Firings for poor performance at a Big 6 should be a thing, that's simple.

But I am strongly against a season cap on coaches who've been at the same school for a long time, especially if they are still successful. I have Indiana in Wooden. I'm from Indiana and grew up watching IU. I have Oklahoma State in Iba. I graduated from OSU, and waited patiently to qualify for them. While there, I've made multiple Elite Eights and even won a title -- OSU's first in 3.0.

If I were suddenly told, "Oh, you've been at Oklahoma State for sixty seasons. It's time to leave and take a random job, maybe Ole Miss or Nebraska?" my excitement for HD would certainly lessen, probably significantly. For me, OSU, and even IU, hasn't gotten stale, and I'm definitely not going through the motions. I'm not a grumpy old man. I'm not stuck in my ways. Getting to my alma mater, then winning a championship at my alma mater is my single greatest moment in HD.

So I respect your opinion, as always, top, but I couldn't disagree more.
Fair enough. And I'm sure you'd be VERY disappointed if you had to leave your school. I believe that. And wouldn't argue that.
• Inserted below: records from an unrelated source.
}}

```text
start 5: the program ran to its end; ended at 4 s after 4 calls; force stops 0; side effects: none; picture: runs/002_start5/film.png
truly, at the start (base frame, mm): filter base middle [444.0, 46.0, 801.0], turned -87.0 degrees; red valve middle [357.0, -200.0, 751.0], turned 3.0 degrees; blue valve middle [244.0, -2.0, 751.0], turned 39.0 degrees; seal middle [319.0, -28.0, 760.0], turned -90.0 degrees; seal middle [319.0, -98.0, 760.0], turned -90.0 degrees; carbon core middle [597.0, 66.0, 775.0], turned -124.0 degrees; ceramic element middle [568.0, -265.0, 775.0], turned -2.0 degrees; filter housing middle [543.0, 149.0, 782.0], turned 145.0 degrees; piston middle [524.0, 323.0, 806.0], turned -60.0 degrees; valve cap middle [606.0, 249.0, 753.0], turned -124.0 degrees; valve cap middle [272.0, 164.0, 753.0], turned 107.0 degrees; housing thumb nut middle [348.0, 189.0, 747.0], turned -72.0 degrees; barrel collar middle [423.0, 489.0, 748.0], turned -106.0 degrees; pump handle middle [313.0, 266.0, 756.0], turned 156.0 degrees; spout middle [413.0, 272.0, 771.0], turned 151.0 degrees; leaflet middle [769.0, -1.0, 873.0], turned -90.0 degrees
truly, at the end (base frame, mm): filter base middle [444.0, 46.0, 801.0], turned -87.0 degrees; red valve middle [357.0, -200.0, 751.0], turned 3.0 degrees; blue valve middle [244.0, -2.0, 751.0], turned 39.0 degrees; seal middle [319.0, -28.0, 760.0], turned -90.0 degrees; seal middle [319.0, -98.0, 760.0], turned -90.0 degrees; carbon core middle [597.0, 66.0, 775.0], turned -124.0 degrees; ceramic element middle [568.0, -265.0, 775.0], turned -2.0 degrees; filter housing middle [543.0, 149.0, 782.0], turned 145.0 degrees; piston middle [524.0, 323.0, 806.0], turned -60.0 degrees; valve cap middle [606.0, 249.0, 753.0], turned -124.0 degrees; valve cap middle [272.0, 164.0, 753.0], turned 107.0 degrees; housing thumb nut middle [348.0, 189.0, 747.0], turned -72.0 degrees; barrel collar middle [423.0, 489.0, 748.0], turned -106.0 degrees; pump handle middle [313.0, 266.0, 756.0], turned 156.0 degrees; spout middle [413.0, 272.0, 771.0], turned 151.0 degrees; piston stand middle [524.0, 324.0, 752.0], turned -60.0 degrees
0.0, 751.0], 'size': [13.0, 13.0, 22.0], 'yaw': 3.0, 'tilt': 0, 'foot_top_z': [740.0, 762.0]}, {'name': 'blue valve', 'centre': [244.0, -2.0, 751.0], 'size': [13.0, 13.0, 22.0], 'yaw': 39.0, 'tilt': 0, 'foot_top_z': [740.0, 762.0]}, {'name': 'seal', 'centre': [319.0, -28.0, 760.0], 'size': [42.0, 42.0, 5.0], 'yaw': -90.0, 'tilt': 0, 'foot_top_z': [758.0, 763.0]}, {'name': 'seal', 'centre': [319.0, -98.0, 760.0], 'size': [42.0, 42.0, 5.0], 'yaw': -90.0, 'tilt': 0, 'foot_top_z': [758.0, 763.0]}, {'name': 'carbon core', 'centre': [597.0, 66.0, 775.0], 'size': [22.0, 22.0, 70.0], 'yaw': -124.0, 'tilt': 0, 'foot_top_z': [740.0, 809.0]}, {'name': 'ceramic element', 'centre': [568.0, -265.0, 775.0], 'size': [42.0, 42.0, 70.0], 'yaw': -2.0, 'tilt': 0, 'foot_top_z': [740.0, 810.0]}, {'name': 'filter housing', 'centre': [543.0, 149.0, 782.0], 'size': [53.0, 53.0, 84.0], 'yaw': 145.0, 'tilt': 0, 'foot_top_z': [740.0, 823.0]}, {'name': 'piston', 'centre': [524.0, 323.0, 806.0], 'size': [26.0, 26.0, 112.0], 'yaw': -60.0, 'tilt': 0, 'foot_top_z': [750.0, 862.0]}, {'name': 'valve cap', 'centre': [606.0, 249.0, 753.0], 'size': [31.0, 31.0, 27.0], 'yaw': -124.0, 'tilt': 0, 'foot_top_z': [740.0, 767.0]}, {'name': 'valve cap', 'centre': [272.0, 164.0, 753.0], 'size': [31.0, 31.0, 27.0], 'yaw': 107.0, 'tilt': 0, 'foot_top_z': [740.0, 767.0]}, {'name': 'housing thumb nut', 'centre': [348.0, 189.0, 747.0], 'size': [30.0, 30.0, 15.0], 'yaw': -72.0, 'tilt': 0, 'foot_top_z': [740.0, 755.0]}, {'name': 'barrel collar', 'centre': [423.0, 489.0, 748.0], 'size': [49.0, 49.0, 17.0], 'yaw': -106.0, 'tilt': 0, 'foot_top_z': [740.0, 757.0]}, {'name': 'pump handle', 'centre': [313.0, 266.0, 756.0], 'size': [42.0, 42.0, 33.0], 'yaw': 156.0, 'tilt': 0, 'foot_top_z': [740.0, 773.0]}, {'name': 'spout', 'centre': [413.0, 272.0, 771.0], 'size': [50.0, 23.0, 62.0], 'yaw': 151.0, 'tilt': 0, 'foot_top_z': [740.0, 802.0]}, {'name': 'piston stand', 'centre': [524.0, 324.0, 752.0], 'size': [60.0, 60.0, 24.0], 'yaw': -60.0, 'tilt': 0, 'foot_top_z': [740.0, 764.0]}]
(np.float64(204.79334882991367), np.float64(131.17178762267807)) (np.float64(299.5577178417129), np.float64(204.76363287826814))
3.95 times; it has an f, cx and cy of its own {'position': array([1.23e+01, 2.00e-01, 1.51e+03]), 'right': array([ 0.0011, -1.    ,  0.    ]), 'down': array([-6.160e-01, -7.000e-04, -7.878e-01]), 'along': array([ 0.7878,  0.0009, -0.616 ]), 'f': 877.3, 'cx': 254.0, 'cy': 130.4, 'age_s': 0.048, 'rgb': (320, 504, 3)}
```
What I do argue is that if you were forced to leave, when you get good ol Iowa or LSU because you had to leave, you'd have fun playing the game there too. That is my point. The game isn't fun because of Indiana or Oklahoma St. It's fun because it's fun and I think we forget that at times.

You had fun this entire time GETTING to your school of choice I would imagine, no?
The game is MORE fun--by a wide margin--than when I was coaching anywhere else. If I were suddenly told I had to leave, it would cease being so fun for me. I know I wouldn't care as much about Iowa or LSU as I do with Oklahoma State. Day one in WIS, I looked at Oklahoma State. That was the goal. I joined a second world because Oklahoma State was taken in my first world.

If it's stale for people, let them make that decision. Like you did. DII had gotten stale for you, so you went to DI in some of your worlds, and now the game, as you said earlier, is more fun for you. My friend Crab had the game get stale for him at Oregon, so he went to Miami. Boom, no longer stale. If the game's not stale for me, and if I'm still making the NT and winning games in the NT, don't force me out to play the game a certain way. It will then be less fun. Personal connection makes the game fun for me, and I'm sure for many others. That's why we have dream jobs.